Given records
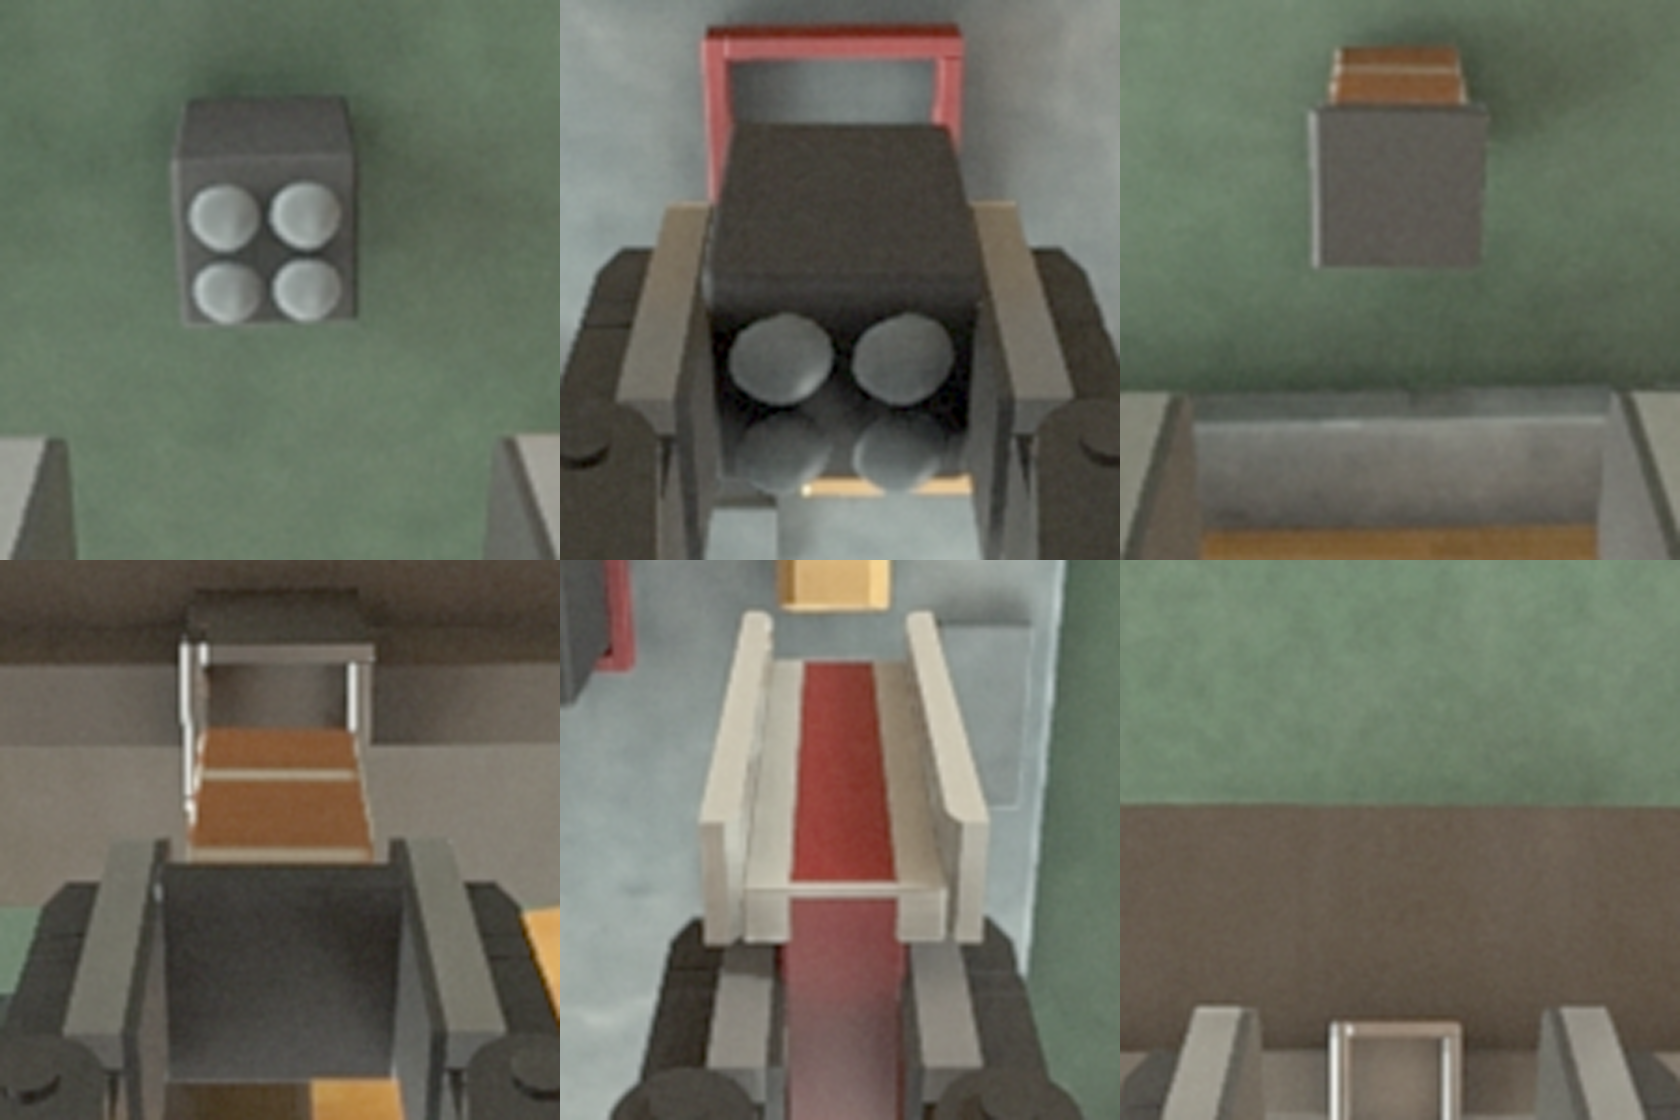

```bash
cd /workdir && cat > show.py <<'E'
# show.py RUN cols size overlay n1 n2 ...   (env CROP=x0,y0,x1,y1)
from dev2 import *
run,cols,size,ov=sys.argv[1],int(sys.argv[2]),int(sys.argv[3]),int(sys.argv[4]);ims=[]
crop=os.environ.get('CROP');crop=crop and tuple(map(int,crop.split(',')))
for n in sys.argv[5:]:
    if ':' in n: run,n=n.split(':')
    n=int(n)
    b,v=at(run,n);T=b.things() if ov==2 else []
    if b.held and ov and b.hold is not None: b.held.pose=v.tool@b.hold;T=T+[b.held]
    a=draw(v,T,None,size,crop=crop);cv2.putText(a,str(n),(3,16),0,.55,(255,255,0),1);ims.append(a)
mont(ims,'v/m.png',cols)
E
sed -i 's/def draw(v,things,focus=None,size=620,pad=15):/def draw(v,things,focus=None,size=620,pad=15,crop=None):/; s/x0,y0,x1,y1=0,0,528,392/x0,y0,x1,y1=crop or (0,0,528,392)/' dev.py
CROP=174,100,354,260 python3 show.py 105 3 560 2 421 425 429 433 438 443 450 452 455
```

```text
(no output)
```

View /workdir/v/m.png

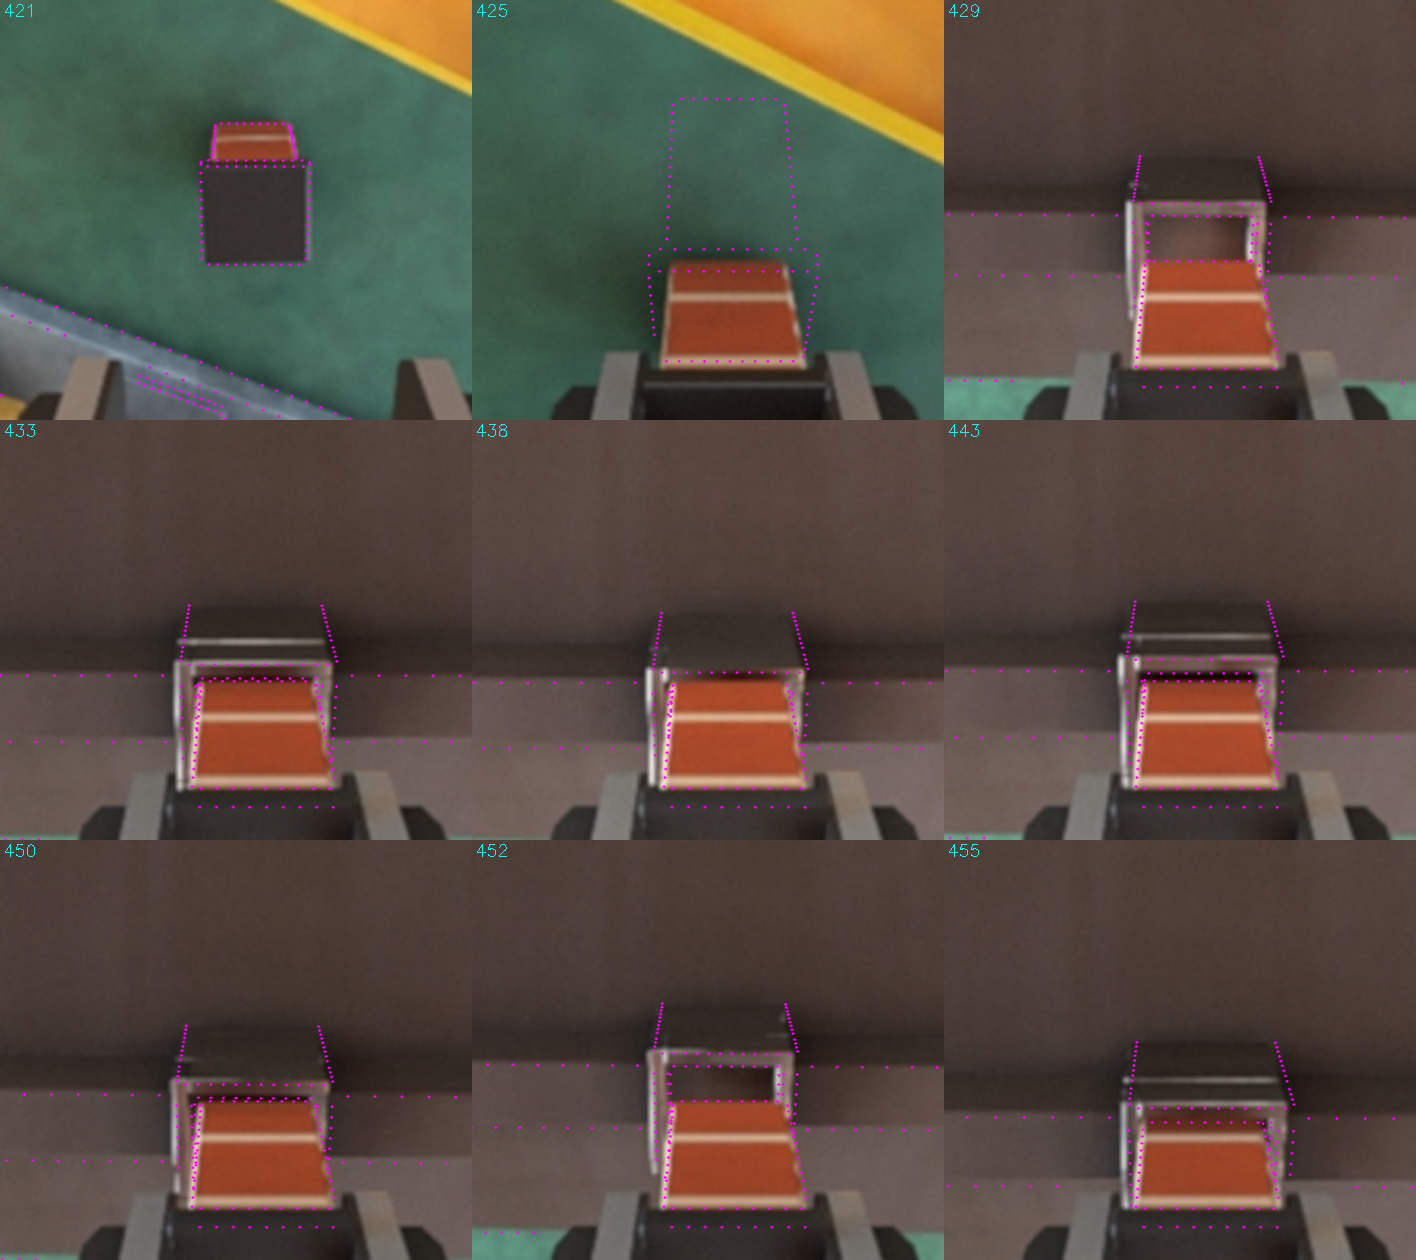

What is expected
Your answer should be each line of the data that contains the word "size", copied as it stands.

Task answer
# show.py RUN cols size overlay n1 n2 ...   (env CROP=x0,y0,x1,y1)
run,cols,size,ov=sys.argv[1],int(sys.argv[2]),int(sys.argv[3]),int(sys.argv[4]);ims=[]
    a=draw(v,T,None,size,crop=crop);cv2.putText(a,str(n),(3,16),0,.55,(255,255,0),1);ims.append(a)
sed -i 's/def draw(v,things,focus=None,size=620,pad=15):/def draw(v,things,focus=None,size=620,pad=15,crop=None):/; s/x0,y0,x1,y1=0,0,528,392/x0,y0,x1,y1=crop or (0,0,528,392)/' dev.py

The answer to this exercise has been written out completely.